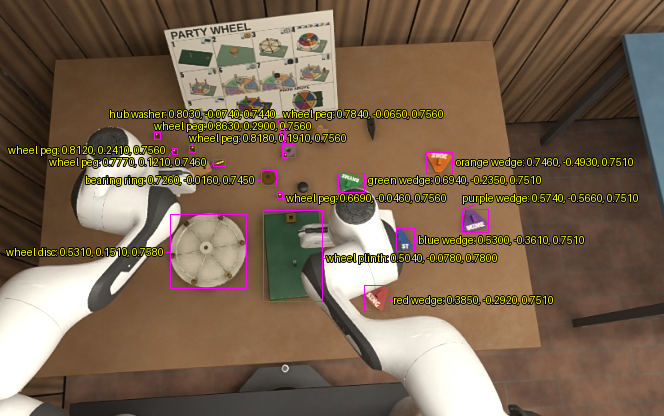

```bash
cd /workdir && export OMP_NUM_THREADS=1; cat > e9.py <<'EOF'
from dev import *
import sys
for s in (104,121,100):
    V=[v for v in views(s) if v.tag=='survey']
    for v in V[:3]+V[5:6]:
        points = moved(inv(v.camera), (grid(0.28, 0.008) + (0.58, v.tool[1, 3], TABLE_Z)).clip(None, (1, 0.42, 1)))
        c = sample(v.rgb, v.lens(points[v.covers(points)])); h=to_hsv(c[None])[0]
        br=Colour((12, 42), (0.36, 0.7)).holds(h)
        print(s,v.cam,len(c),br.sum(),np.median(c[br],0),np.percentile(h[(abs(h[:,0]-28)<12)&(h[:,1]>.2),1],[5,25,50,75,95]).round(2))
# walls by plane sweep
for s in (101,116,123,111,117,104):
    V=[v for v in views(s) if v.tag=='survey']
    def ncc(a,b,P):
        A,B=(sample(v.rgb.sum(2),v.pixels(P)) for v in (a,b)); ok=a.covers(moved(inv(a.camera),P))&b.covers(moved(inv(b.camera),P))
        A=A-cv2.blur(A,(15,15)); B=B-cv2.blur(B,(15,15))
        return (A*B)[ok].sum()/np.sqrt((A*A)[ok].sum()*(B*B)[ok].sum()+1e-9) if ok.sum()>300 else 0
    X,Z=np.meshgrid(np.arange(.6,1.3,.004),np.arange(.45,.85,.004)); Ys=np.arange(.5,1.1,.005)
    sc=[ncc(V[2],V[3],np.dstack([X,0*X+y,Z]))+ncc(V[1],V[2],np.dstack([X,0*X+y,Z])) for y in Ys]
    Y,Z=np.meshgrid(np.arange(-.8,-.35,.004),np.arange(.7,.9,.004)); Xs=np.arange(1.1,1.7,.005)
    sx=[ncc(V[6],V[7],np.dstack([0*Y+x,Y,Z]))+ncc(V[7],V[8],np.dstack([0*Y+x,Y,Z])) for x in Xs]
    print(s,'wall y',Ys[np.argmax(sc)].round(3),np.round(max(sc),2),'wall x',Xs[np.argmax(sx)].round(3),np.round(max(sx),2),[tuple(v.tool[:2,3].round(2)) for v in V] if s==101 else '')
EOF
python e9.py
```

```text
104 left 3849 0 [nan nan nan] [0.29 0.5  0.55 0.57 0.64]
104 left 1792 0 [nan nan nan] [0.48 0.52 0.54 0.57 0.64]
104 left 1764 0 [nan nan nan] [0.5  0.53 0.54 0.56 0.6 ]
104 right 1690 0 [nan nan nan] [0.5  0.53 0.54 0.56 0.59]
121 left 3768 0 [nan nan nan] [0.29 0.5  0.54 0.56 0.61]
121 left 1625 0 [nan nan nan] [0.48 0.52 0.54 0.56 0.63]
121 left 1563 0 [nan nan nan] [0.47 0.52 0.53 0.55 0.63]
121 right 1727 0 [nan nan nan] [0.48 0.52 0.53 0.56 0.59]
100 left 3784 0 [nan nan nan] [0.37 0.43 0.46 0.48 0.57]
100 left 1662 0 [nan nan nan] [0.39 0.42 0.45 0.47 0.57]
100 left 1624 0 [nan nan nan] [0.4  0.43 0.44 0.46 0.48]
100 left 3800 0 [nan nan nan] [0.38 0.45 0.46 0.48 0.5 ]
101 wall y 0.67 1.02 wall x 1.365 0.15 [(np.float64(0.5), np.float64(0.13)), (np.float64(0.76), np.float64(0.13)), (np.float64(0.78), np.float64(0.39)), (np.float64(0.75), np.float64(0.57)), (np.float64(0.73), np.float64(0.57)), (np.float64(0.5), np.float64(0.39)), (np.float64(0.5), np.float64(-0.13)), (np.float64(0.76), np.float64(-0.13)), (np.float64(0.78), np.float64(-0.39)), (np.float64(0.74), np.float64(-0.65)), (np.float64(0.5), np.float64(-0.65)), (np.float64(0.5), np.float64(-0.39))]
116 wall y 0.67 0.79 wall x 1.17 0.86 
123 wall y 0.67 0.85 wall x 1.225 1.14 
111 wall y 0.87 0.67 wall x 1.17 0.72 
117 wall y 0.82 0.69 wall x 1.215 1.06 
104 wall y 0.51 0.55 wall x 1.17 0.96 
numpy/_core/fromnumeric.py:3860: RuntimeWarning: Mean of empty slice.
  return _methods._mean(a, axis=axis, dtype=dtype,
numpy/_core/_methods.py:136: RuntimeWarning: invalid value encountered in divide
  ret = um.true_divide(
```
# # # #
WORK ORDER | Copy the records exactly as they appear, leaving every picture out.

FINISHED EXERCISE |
```bash
cd /workdir && export OMP_NUM_THREADS=1; cat > e9.py <<'EOF'
from dev import *
import sys
for s in (104,121,100):
    V=[v for v in views(s) if v.tag=='survey']
    for v in V[:3]+V[5:6]:
        points = moved(inv(v.camera), (grid(0.28, 0.008) + (0.58, v.tool[1, 3], TABLE_Z)).clip(None, (1, 0.42, 1)))
        c = sample(v.rgb, v.lens(points[v.covers(points)])); h=to_hsv(c[None])[0]
        br=Colour((12, 42), (0.36, 0.7)).holds(h)
        print(s,v.cam,len(c),br.sum(),np.median(c[br],0),np.percentile(h[(abs(h[:,0]-28)<12)&(h[:,1]>.2),1],[5,25,50,75,95]).round(2))
# walls by plane sweep
for s in (101,116,123,111,117,104):
    V=[v for v in views(s) if v.tag=='survey']
    def ncc(a,b,P):
        A,B=(sample(v.rgb.sum(2),v.pixels(P)) for v in (a,b)); ok=a.covers(moved(inv(a.camera),P))&b.covers(moved(inv(b.camera),P))
        A=A-cv2.blur(A,(15,15)); B=B-cv2.blur(B,(15,15))
        return (A*B)[ok].sum()/np.sqrt((A*A)[ok].sum()*(B*B)[ok].sum()+1e-9) if ok.sum()>300 else 0
    X,Z=np.meshgrid(np.arange(.6,1.3,.004),np.arange(.45,.85,.004)); Ys=np.arange(.5,1.1,.005)
    sc=[ncc(V[2],V[3],np.dstack([X,0*X+y,Z]))+ncc(V[1],V[2],np.dstack([X,0*X+y,Z])) for y in Ys]
    Y,Z=np.meshgrid(np.arange(-.8,-.35,.004),np.arange(.7,.9,.004)); Xs=np.arange(1.1,1.7,.005)
    sx=[ncc(V[6],V[7],np.dstack([0*Y+x,Y,Z]))+ncc(V[7],V[8],np.dstack([0*Y+x,Y,Z])) for x in Xs]
    print(s,'wall y',Ys[np.argmax(sc)].round(3),np.round(max(sc),2),'wall x',Xs[np.argmax(sx)].round(3),np.round(max(sx),2),[tuple(v.tool[:2,3].round(2)) for v in V] if s==101 else '')
EOF
python e9.py
```

```text
104 left 3849 0 [nan nan nan] [0.29 0.5  0.55 0.57 0.64]
104 left 1792 0 [nan nan nan] [0.48 0.52 0.54 0.57 0.64]
104 left 1764 0 [nan nan nan] [0.5  0.53 0.54 0.56 0.6 ]
104 right 1690 0 [nan nan nan] [0.5  0.53 0.54 0.56 0.59]
121 left 3768 0 [nan nan nan] [0.29 0.5  0.54 0.56 0.61]
121 left 1625 0 [nan nan nan] [0.48 0.52 0.54 0.56 0.63]
121 left 1563 0 [nan nan nan] [0.47 0.52 0.53 0.55 0.63]
121 right 1727 0 [nan nan nan] [0.48 0.52 0.53 0.56 0.59]
100 left 3784 0 [nan nan nan] [0.37 0.43 0.46 0.48 0.57]
100 left 1662 0 [nan nan nan] [0.39 0.42 0.45 0.47 0.57]
100 left 1624 0 [nan nan nan] [0.4  0.43 0.44 0.46 0.48]
100 left 3800 0 [nan nan nan] [0.38 0.45 0.46 0.48 0.5 ]
101 wall y 0.67 1.02 wall x 1.365 0.15 [(np.float64(0.5), np.float64(0.13)), (np.float64(0.76), np.float64(0.13)), (np.float64(0.78), np.float64(0.39)), (np.float64(0.75), np.float64(0.57)), (np.float64(0.73), np.float64(0.57)), (np.float64(0.5), np.float64(0.39)), (np.float64(0.5), np.float64(-0.13)), (np.float64(0.76), np.float64(-0.13)), (np.float64(0.78), np.float64(-0.39)), (np.float64(0.74), np.float64(-0.65)), (np.float64(0.5), np.float64(-0.65)), (np.float64(0.5), np.float64(-0.39))]
116 wall y 0.67 0.79 wall x 1.17 0.86 
123 wall y 0.67 0.85 wall x 1.225 1.14 
111 wall y 0.87 0.67 wall x 1.17 0.72 
117 wall y 0.82 0.69 wall x 1.215 1.06 
104 wall y 0.51 0.55 wall x 1.17 0.96 
numpy/_core/fromnumeric.py:3860: RuntimeWarning: Mean of empty slice.
  return _methods._mean(a, axis=axis, dtype=dtype,
numpy/_core/_methods.py:136: RuntimeWarning: invalid value encountered in divide
  ret = um.true_divide(
```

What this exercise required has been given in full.